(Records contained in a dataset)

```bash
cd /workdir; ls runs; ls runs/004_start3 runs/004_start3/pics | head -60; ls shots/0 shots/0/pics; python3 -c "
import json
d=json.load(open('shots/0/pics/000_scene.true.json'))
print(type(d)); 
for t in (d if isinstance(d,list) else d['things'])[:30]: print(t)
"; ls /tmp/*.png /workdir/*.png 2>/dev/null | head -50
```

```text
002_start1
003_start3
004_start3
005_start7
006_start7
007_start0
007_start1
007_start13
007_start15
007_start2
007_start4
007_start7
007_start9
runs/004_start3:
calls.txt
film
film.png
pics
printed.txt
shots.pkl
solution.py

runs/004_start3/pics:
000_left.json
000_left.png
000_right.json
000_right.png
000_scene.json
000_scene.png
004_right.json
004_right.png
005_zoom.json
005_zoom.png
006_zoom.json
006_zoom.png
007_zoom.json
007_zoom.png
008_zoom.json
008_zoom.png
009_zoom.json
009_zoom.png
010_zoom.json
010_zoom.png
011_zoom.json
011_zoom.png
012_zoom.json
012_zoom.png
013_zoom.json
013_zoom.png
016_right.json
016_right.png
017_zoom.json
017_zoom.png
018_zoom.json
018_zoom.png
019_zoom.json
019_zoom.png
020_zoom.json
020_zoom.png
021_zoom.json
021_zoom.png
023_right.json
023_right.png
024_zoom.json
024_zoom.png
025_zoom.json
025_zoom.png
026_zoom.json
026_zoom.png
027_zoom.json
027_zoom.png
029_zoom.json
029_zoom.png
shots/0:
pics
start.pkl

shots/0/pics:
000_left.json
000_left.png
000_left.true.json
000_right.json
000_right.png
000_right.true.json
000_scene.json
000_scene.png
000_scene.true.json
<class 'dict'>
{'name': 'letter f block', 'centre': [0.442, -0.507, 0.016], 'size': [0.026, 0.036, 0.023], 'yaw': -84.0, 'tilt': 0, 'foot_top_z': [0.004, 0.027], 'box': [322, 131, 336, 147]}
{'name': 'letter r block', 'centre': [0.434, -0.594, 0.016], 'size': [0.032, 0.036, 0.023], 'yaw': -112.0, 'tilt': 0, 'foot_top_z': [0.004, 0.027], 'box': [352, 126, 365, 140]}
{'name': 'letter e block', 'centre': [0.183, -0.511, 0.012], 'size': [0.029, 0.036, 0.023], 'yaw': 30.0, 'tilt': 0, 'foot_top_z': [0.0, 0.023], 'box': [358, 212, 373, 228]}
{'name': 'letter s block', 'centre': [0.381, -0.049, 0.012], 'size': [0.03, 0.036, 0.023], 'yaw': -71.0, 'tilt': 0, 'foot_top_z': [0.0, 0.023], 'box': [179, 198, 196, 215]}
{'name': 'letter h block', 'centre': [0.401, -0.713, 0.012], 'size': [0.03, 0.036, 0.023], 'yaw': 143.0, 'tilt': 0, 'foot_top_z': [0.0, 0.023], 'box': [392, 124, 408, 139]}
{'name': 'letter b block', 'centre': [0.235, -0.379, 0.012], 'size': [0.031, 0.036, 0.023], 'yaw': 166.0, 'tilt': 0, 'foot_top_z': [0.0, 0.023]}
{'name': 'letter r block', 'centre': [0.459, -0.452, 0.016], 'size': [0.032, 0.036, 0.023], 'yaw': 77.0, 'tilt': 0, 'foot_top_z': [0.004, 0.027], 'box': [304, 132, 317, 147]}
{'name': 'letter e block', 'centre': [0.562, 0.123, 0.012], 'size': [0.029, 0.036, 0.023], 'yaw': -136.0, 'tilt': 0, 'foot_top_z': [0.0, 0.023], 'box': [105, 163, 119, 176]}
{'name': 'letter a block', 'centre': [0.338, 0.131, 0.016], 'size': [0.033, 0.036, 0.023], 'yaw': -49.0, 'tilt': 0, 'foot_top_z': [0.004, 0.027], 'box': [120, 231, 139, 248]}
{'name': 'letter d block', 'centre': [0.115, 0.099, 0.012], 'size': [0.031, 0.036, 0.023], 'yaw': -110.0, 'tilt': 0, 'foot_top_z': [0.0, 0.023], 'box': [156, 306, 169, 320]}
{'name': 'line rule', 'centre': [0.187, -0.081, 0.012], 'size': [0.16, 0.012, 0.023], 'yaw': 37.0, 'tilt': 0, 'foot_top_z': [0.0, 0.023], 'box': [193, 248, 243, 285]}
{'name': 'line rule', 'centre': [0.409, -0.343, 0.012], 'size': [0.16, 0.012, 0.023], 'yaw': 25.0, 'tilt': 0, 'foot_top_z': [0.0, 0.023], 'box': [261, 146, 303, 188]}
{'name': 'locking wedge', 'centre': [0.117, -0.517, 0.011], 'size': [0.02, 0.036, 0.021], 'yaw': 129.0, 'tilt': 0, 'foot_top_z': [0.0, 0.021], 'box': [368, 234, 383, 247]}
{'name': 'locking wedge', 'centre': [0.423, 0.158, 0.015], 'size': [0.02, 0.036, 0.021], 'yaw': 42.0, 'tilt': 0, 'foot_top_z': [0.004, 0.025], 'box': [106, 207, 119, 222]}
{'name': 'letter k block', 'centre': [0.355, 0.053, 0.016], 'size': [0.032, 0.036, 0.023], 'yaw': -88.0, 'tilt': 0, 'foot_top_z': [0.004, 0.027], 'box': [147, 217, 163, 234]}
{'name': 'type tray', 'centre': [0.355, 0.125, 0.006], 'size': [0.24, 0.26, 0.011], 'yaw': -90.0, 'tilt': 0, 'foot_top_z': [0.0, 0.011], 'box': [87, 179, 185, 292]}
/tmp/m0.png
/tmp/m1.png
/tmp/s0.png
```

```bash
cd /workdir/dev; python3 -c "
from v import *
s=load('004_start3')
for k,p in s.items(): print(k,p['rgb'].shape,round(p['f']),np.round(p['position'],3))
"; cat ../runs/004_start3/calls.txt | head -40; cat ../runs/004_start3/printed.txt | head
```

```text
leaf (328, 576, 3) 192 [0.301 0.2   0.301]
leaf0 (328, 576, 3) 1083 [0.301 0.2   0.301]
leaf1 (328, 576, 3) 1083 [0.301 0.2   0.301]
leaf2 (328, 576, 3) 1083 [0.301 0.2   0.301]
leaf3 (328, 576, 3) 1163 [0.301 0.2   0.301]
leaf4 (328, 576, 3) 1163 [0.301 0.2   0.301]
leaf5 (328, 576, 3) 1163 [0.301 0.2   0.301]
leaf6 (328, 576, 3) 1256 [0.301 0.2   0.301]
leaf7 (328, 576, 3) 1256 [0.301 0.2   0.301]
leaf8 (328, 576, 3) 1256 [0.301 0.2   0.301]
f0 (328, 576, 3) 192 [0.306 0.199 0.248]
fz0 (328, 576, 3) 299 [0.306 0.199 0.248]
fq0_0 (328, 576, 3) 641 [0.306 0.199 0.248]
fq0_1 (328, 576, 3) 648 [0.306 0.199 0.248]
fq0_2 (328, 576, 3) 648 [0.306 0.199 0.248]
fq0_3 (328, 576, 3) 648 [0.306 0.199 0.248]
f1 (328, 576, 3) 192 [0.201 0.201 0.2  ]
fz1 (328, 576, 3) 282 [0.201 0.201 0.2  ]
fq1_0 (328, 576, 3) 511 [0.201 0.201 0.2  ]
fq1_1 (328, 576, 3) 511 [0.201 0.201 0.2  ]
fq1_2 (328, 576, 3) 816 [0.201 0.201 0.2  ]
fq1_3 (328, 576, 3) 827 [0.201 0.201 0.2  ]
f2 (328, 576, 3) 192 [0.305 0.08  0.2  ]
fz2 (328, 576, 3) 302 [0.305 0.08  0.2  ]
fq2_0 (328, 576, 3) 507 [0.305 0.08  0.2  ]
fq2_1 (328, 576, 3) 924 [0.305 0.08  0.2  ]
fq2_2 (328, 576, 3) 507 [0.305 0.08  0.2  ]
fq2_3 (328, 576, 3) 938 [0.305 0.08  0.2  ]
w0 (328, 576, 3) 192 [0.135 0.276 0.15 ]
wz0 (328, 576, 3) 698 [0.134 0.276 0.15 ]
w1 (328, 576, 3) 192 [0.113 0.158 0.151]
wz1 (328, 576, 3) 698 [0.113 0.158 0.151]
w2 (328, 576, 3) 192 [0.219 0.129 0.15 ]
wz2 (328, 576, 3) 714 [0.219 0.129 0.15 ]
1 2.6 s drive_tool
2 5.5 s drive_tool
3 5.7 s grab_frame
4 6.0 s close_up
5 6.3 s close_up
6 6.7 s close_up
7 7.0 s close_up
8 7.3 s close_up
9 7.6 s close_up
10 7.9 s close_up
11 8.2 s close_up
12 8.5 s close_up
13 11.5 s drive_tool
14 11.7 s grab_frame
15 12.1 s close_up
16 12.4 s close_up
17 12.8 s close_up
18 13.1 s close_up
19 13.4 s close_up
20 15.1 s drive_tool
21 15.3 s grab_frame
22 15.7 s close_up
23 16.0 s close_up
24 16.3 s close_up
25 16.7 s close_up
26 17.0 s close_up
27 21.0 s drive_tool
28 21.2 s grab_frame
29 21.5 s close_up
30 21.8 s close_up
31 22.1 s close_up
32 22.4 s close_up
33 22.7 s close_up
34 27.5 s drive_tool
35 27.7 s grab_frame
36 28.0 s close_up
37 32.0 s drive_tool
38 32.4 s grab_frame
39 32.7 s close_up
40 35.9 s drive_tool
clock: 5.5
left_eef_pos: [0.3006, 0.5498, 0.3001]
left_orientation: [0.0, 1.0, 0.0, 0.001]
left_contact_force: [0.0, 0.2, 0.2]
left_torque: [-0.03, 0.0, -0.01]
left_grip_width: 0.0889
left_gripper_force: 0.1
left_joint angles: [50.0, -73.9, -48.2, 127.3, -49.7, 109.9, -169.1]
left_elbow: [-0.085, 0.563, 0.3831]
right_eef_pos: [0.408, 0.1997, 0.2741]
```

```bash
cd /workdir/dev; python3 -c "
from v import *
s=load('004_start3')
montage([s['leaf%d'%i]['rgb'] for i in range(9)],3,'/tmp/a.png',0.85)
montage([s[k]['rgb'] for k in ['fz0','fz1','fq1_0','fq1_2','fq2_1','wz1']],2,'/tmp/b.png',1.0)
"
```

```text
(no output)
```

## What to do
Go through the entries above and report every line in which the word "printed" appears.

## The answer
printed.txt
"; cat ../runs/004_start3/calls.txt | head -40; cat ../runs/004_start3/printed.txt | head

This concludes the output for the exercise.